Death affects all of us in a variety of ways, and how we cope in times in tragedy and loss is often influenced by our responsibilities or where we are at in life at the given moment.
Coping with death was especially difficult for me when I served as a Resident Advisor (RA) in a college dormitory during my senior year of undergraduate studies. I already had an emotional summer filled with loss, so I was ready to start the semester anew and make my senior year amazing. I was four and a half weeks into the semester, taking a full load of classes, just beginning my second year as an RA for first year students, and holding two other leadership positions in other organizations on campus.
It was a Saturday night when I received the shocking news of the death of a dormitory resident from the prior year. I had experienced the grief of losing several family members and peers growing up, all from various incidents and illnesses.
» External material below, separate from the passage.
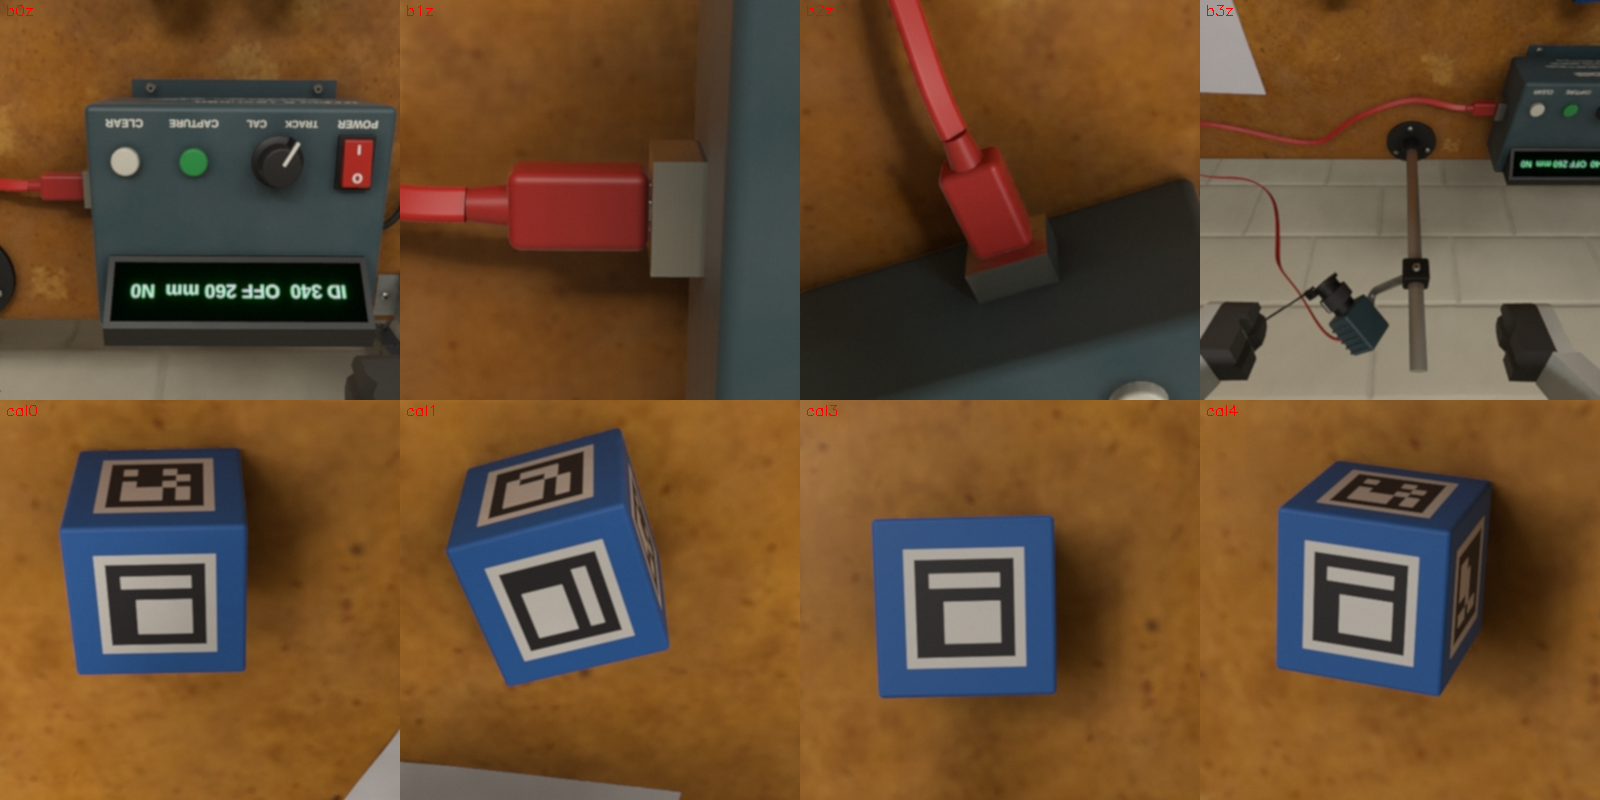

However, this was different. A type of numbness overcame my body that day that I had not experienced before. This was someone who I interacted with on a daily basis, shared a living-community with, who I was supposed to be a resource for in times of need, and now they were just gone.
As an RA, I had been trained on an infinite number of possible situations, but nothing prepared me for this. I had so many questions with no answers. I had dozens of people reaching out asking how they could be there for me and extending their condolences, but I felt more isolated than ever. It seemed like no one understood what I was truly feeling.
I still had to turn in my class assignments, be a resource for my current residents, provide support for my residents from the previous year, and uphold my obligations to the other organizations I was involved with on campus. I did not want to let anyone down or not fulfill obligations I said I would meet, so I pushed my feelings and grief to the backburner and threw myself into anything and everything else.
I dove so deeply into everything else that eventually, my body completely shut down — I had been ignoring both my physical and mental health so much for weeks, that I ended up being diagnosed with bronchitis, strep throat on two separate occasions, and even ended up in the hospital with pneumonia, all within a two-month period of time. It took me laying on a hospital bed to realize that I have only been making this grieving process worse for myself, and I could no longer ignore the emptiness I had been feeling. I had not cried since the night I received the news nor had I let the emotions I was feeling affect me; but at that moment, I wept. Little did I know that as a flood of tears fell from my eyes, I was beginning the first steps of my healing process.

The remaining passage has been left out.